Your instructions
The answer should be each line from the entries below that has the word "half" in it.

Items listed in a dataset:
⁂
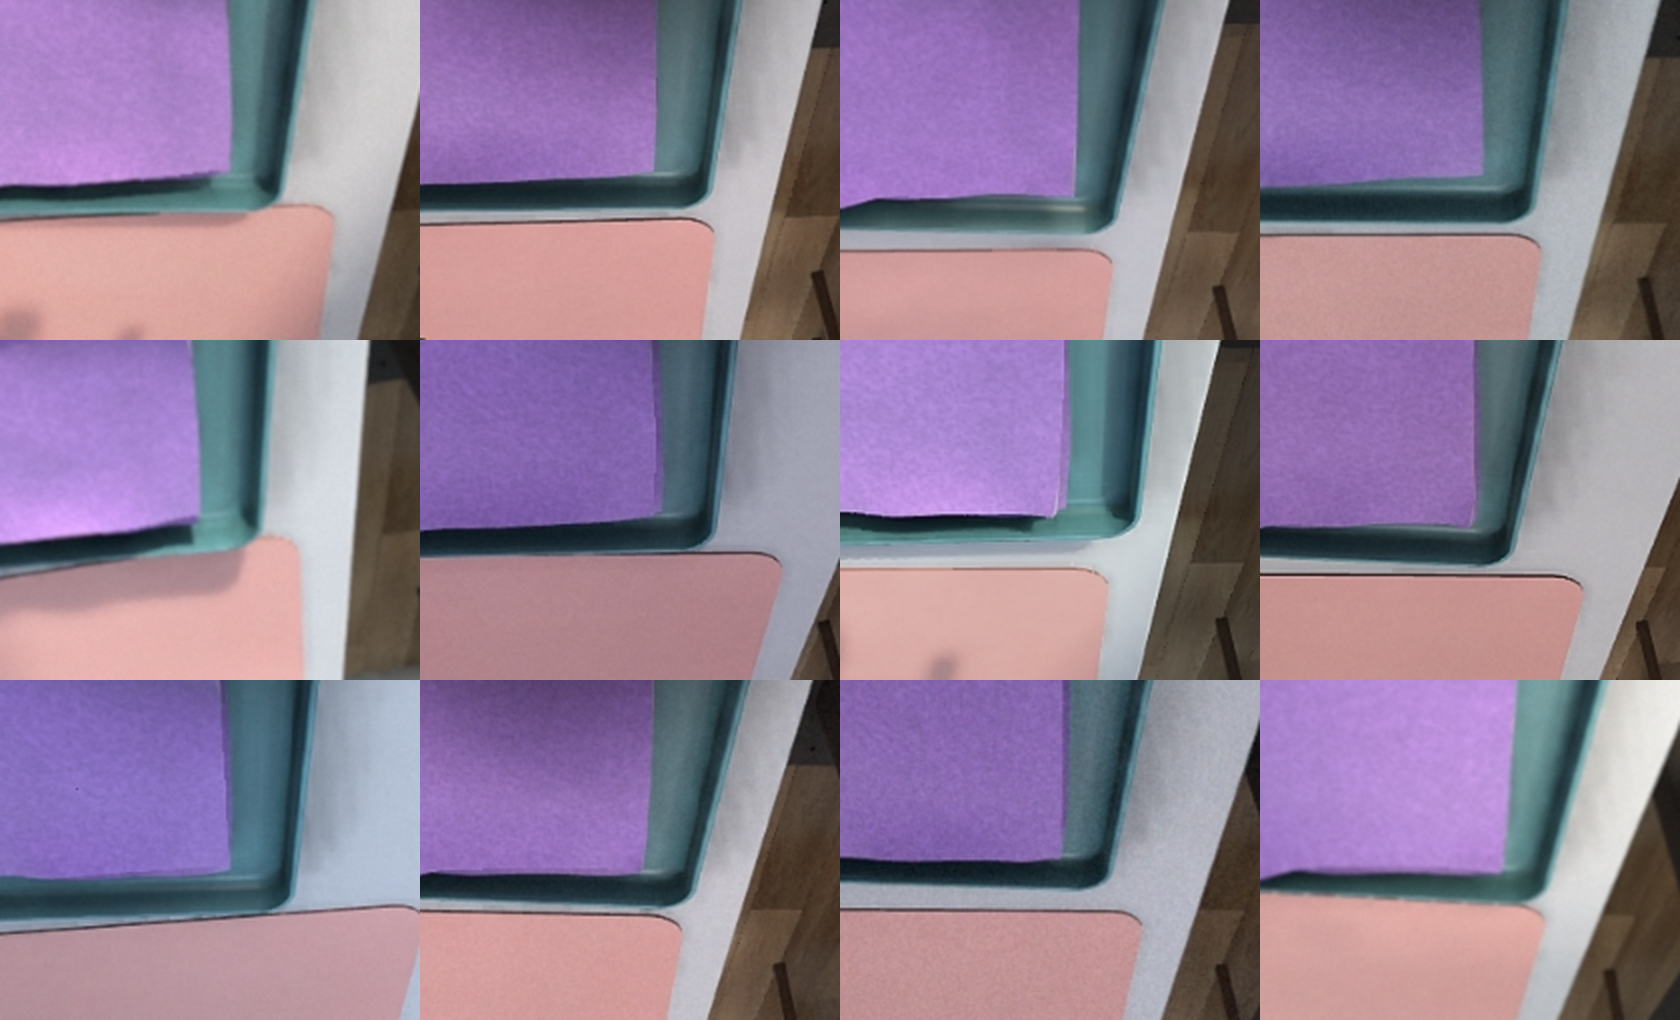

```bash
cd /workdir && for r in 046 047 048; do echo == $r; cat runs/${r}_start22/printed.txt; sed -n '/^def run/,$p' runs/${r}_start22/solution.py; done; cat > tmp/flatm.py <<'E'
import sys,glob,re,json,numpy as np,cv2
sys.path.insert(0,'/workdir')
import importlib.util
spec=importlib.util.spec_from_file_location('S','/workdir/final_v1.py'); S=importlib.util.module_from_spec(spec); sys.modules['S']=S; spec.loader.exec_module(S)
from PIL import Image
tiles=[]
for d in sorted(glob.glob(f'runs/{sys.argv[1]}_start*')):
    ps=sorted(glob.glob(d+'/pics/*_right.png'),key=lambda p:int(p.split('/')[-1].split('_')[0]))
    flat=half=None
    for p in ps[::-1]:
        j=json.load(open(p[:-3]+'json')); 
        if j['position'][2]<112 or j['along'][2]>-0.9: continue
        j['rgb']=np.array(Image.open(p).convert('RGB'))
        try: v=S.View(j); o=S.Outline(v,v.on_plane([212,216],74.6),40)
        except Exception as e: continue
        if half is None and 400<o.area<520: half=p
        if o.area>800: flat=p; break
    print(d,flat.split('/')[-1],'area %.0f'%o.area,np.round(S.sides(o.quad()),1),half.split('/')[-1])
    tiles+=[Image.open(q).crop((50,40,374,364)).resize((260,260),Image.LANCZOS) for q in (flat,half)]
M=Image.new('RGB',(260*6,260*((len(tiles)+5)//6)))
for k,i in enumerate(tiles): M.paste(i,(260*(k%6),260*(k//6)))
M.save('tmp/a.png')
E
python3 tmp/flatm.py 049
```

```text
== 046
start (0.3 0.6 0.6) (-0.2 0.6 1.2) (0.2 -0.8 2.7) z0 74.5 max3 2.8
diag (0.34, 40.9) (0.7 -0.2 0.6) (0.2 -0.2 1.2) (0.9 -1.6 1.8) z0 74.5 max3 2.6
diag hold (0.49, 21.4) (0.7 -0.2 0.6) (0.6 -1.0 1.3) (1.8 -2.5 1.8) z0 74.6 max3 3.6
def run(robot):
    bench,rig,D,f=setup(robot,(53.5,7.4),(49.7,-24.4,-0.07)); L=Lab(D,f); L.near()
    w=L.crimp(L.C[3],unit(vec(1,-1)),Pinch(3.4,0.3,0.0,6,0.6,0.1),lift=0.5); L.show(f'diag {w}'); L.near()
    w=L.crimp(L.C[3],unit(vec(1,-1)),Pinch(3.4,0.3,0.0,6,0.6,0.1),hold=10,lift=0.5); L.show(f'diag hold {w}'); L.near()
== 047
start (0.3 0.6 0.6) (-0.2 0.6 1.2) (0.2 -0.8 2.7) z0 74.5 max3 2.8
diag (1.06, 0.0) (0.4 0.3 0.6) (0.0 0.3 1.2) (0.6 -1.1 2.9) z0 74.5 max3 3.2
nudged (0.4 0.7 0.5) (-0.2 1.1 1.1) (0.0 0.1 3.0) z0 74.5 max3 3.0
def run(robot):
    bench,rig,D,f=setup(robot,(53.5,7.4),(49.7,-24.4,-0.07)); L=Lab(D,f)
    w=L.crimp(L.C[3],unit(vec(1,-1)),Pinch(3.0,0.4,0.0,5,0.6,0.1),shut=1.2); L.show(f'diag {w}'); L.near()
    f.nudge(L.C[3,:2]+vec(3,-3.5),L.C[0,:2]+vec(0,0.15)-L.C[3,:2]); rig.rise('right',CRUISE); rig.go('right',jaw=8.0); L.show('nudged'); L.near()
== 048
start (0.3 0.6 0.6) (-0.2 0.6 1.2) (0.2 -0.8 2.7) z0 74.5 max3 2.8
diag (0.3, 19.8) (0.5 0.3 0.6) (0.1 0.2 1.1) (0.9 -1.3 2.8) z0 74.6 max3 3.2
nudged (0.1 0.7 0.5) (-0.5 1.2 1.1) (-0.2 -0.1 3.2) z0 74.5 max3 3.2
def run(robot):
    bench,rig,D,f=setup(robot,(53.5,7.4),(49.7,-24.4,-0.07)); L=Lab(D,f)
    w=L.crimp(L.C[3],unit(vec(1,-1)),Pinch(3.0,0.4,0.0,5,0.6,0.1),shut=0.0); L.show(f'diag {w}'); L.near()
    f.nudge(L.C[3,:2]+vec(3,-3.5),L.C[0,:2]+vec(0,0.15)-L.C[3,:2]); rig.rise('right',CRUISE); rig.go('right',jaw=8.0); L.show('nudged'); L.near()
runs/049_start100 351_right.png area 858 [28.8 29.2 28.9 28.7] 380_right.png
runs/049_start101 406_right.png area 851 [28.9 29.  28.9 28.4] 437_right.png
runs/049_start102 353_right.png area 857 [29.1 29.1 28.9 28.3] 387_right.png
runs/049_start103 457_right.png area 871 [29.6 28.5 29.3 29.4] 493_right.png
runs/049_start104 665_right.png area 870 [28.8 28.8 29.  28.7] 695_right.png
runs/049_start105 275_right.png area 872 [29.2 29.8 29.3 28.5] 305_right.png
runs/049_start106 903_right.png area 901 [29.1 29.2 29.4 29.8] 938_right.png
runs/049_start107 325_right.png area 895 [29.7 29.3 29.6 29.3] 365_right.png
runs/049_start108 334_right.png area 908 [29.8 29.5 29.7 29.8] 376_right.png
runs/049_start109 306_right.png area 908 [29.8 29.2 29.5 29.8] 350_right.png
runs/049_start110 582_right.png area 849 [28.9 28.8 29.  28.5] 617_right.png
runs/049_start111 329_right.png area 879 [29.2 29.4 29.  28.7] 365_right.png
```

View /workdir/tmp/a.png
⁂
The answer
    flat=half=None
        if half is None and 400<o.area<520: half=p
    print(d,flat.split('/')[-1],'area %.0f'%o.area,np.round(S.sides(o.quad()),1),half.split('/')[-1])
    tiles+=[Image.open(q).crop((50,40,374,364)).resize((260,260),Image.LANCZOS) for q in (flat,half)]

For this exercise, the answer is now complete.